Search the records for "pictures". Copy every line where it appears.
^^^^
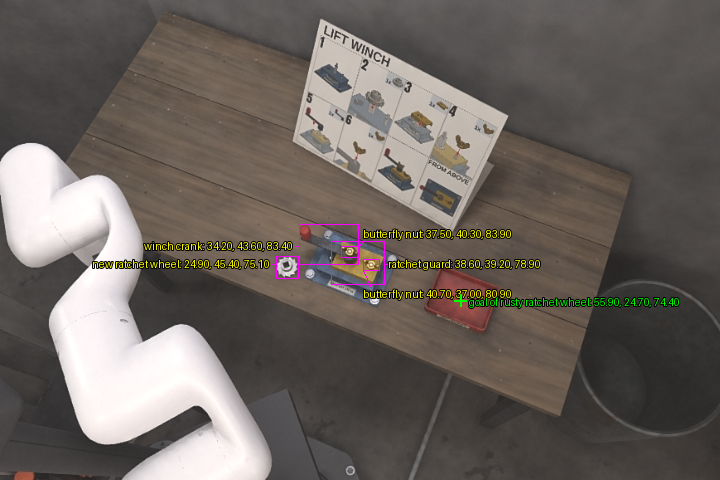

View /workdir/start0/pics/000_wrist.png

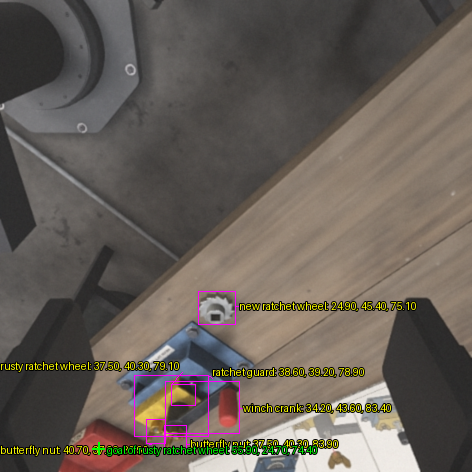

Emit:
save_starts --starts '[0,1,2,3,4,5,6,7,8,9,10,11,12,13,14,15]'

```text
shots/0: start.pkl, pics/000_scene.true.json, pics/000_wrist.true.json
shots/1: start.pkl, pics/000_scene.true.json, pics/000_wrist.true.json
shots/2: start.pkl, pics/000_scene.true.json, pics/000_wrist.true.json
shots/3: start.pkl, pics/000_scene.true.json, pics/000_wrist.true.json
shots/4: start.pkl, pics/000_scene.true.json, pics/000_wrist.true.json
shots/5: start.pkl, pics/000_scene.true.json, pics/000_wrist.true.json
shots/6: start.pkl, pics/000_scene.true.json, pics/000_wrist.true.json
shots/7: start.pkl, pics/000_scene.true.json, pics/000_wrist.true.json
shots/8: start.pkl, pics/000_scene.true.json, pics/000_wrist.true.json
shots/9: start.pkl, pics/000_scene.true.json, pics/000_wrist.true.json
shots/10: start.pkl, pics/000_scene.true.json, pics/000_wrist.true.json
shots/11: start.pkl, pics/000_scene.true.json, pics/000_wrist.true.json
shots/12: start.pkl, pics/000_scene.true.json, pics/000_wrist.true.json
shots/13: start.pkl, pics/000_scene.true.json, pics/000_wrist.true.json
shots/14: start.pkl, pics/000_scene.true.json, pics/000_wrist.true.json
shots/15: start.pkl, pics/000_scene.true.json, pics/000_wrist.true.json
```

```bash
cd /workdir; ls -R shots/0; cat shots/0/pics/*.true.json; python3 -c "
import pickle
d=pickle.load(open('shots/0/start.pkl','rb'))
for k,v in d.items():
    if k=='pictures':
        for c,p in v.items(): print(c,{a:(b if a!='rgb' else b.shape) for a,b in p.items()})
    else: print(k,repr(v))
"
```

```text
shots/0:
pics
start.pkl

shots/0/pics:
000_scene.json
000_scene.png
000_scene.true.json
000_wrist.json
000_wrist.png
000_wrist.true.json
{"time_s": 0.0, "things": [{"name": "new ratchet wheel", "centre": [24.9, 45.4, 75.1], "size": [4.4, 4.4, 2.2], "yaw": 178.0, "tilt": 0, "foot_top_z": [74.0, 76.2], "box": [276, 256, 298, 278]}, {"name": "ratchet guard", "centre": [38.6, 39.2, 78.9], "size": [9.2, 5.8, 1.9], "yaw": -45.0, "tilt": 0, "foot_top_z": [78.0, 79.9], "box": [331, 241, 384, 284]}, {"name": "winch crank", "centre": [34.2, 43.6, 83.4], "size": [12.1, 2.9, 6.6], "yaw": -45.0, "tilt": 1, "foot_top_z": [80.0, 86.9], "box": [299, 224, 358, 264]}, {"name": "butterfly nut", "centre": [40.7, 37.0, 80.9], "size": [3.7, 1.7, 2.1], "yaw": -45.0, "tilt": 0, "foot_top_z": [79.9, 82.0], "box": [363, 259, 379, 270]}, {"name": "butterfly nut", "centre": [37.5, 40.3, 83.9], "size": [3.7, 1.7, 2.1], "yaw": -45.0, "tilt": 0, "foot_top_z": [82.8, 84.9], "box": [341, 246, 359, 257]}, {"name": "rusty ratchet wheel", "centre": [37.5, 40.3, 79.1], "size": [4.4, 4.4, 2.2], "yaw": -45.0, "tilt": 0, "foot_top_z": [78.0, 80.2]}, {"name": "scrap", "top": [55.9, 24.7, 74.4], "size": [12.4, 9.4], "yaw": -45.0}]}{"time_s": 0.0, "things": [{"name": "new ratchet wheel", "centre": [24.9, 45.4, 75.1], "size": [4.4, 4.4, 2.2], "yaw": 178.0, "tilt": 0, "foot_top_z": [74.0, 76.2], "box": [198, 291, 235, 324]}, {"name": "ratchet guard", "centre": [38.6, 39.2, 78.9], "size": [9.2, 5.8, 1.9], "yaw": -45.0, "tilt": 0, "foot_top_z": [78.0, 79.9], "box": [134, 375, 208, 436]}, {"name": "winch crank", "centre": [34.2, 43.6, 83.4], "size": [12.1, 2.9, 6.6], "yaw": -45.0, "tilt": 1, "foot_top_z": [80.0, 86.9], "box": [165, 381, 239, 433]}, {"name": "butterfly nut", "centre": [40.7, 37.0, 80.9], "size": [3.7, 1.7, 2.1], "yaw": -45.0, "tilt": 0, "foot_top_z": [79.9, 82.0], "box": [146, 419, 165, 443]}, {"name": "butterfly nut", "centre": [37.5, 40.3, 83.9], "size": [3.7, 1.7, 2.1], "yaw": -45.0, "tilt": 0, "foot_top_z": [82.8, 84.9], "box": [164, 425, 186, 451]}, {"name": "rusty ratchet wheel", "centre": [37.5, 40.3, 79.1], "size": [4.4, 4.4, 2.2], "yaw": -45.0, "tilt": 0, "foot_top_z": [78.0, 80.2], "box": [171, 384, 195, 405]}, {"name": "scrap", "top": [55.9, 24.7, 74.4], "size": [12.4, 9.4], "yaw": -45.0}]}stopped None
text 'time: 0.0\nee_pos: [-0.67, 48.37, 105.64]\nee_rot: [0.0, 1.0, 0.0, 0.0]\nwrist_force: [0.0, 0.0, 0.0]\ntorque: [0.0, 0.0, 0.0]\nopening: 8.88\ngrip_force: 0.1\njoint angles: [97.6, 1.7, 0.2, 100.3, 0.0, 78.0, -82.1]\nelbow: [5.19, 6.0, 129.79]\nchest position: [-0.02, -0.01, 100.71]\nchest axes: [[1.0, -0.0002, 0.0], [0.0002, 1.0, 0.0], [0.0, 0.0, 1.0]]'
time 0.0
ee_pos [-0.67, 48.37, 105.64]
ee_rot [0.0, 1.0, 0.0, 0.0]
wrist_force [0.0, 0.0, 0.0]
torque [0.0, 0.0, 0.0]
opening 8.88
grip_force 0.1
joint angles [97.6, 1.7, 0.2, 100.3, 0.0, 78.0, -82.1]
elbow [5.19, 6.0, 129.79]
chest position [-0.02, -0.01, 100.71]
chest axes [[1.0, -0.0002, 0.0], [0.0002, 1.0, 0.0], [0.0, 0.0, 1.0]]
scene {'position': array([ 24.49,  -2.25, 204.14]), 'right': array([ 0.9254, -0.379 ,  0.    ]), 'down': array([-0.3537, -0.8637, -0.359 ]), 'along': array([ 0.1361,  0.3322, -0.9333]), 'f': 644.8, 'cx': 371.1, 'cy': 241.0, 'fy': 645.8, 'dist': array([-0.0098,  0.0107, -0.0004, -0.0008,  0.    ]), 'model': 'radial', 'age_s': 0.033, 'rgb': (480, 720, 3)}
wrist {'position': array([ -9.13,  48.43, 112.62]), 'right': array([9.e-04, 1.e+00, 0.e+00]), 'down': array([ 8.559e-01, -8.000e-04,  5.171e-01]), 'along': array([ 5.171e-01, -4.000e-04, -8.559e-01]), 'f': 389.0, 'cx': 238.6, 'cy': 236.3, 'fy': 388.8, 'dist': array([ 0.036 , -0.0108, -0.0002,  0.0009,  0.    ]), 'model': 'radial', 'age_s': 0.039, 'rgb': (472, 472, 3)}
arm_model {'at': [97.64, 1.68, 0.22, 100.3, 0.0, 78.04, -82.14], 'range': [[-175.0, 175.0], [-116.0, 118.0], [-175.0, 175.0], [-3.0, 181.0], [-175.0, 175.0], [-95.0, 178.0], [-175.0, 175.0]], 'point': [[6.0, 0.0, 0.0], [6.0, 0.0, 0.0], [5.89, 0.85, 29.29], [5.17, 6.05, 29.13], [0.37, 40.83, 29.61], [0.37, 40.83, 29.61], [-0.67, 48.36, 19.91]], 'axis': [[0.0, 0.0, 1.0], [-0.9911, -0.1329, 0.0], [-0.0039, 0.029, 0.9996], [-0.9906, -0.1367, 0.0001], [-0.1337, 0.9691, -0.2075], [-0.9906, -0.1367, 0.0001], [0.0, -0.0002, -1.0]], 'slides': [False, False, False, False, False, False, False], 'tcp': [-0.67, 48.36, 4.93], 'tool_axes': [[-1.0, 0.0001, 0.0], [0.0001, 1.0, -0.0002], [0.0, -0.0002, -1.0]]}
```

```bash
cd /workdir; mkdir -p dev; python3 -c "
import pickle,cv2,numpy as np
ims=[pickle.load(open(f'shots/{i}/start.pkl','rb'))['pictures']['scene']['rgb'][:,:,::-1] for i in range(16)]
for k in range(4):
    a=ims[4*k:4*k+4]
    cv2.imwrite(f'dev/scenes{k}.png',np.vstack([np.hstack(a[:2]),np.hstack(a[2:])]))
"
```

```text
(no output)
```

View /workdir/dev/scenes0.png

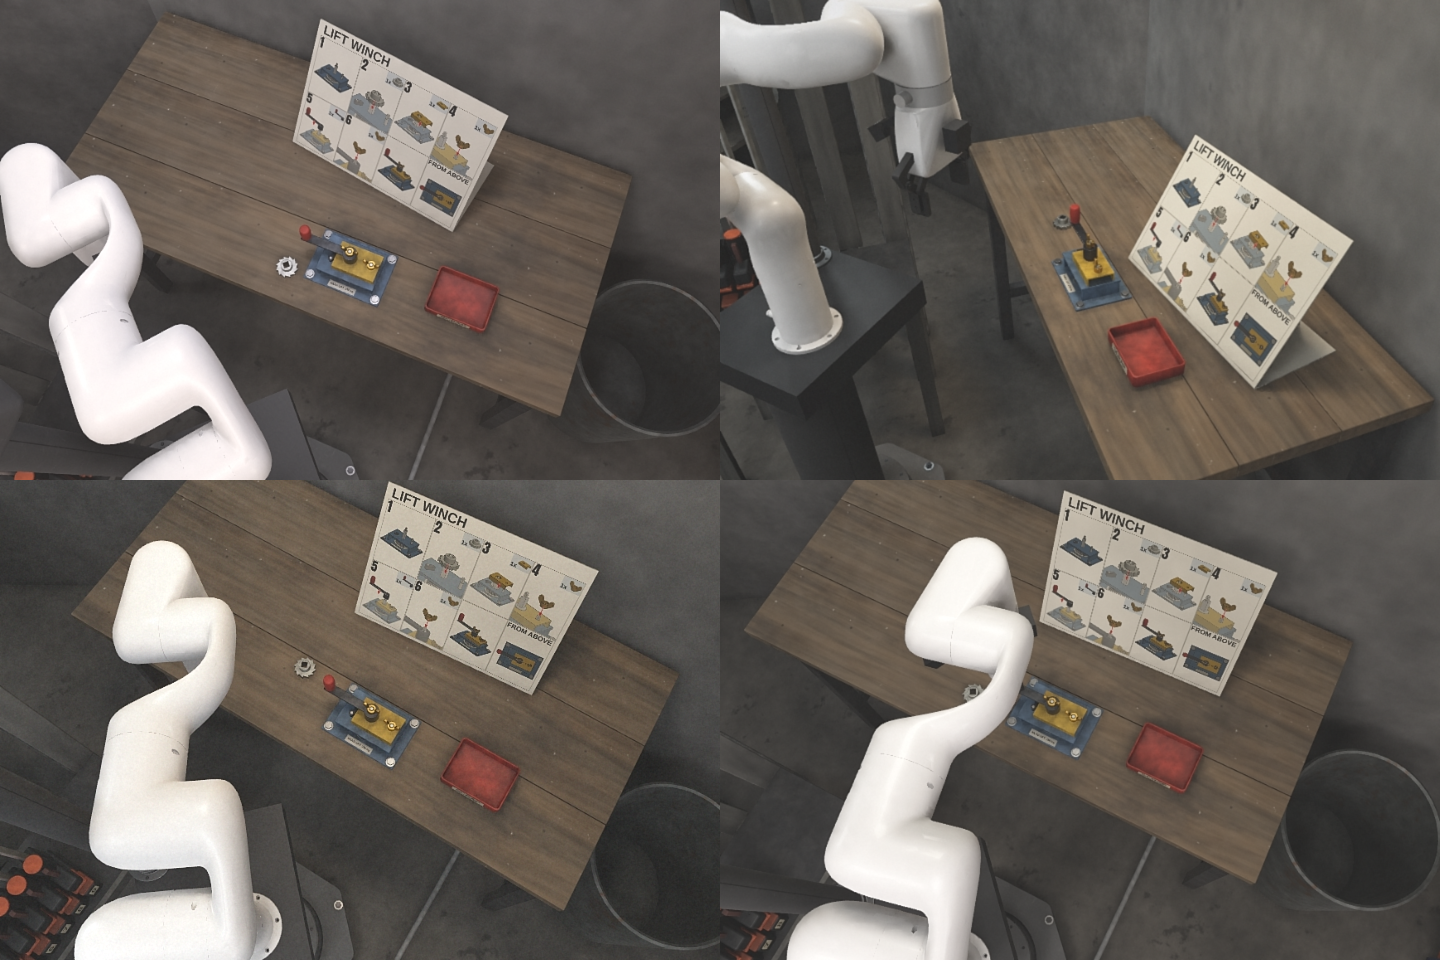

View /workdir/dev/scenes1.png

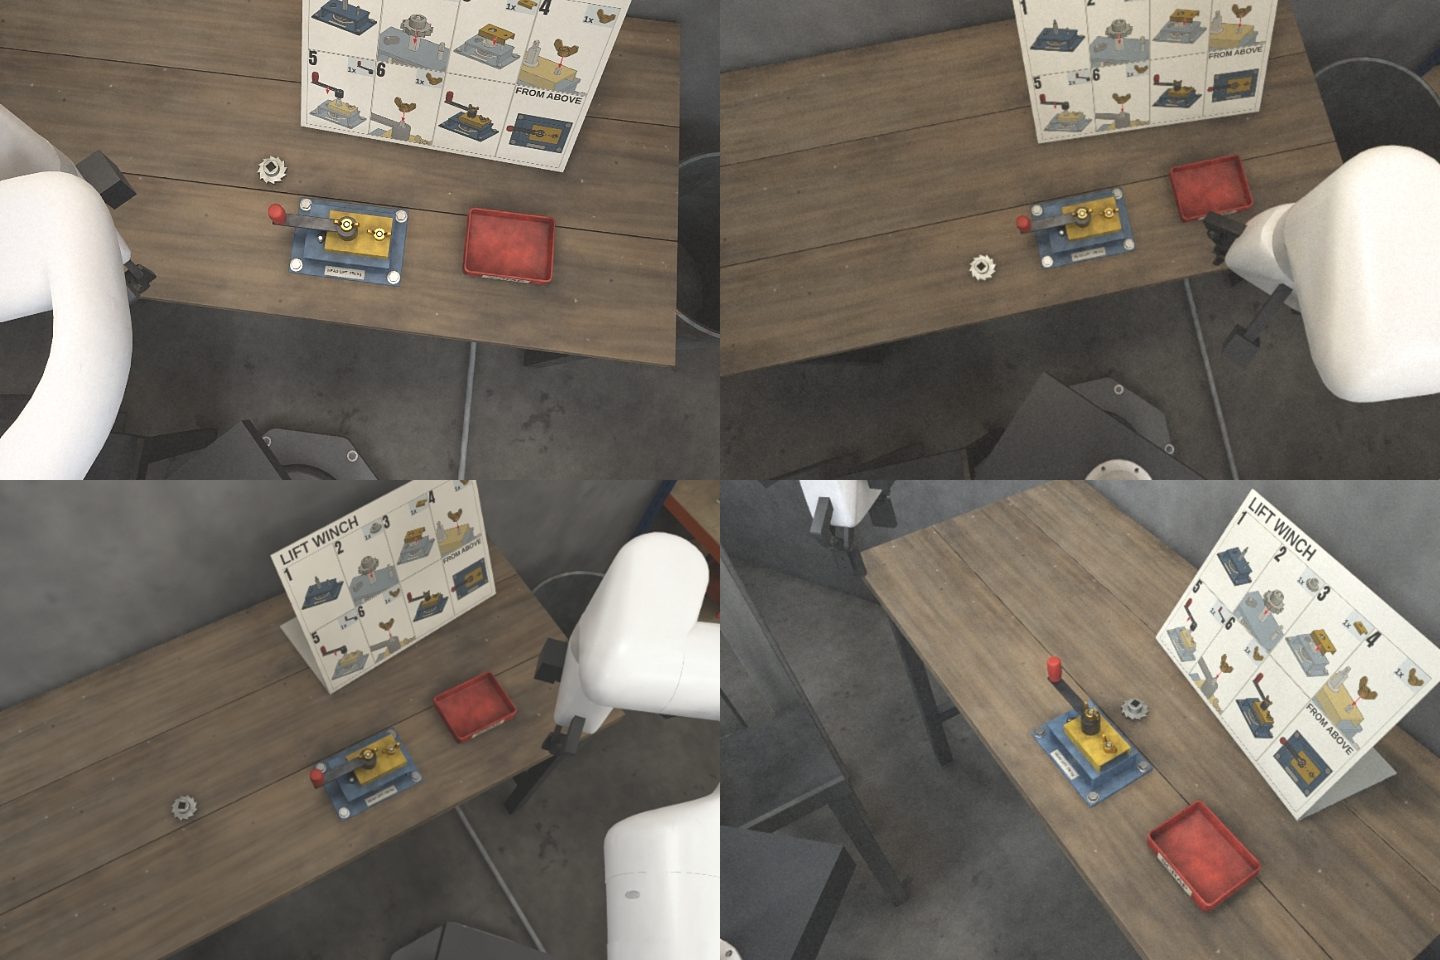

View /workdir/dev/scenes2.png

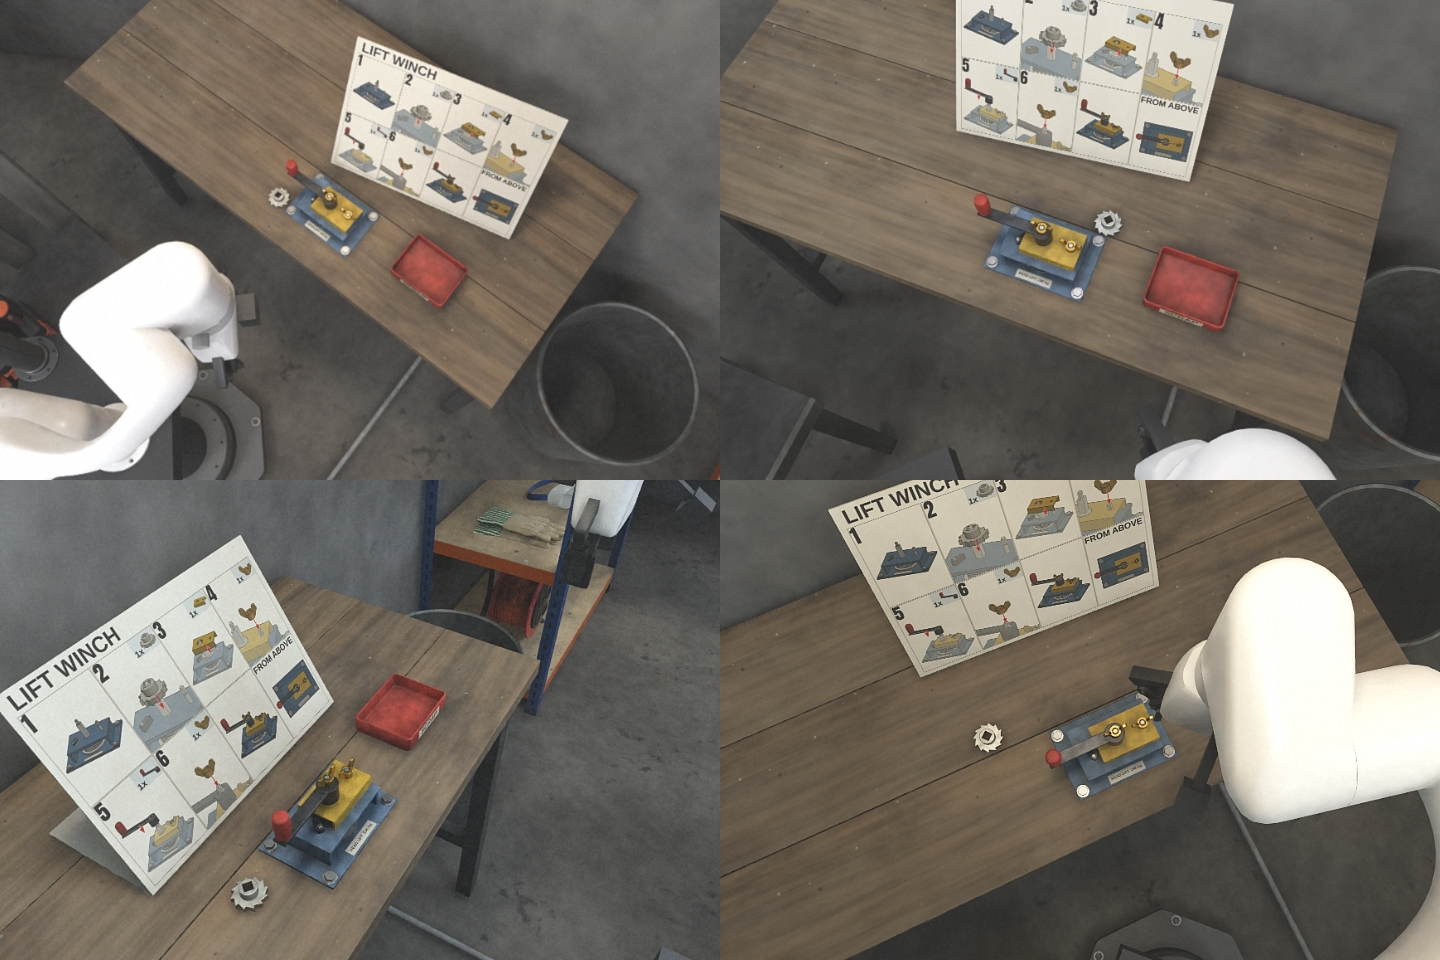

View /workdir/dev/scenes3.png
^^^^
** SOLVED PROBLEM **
    if k=='pictures':
ims=[pickle.load(open(f'shots/{i}/start.pkl','rb'))['pictures']['scene']['rgb'][:,:,::-1] for i in range(16)]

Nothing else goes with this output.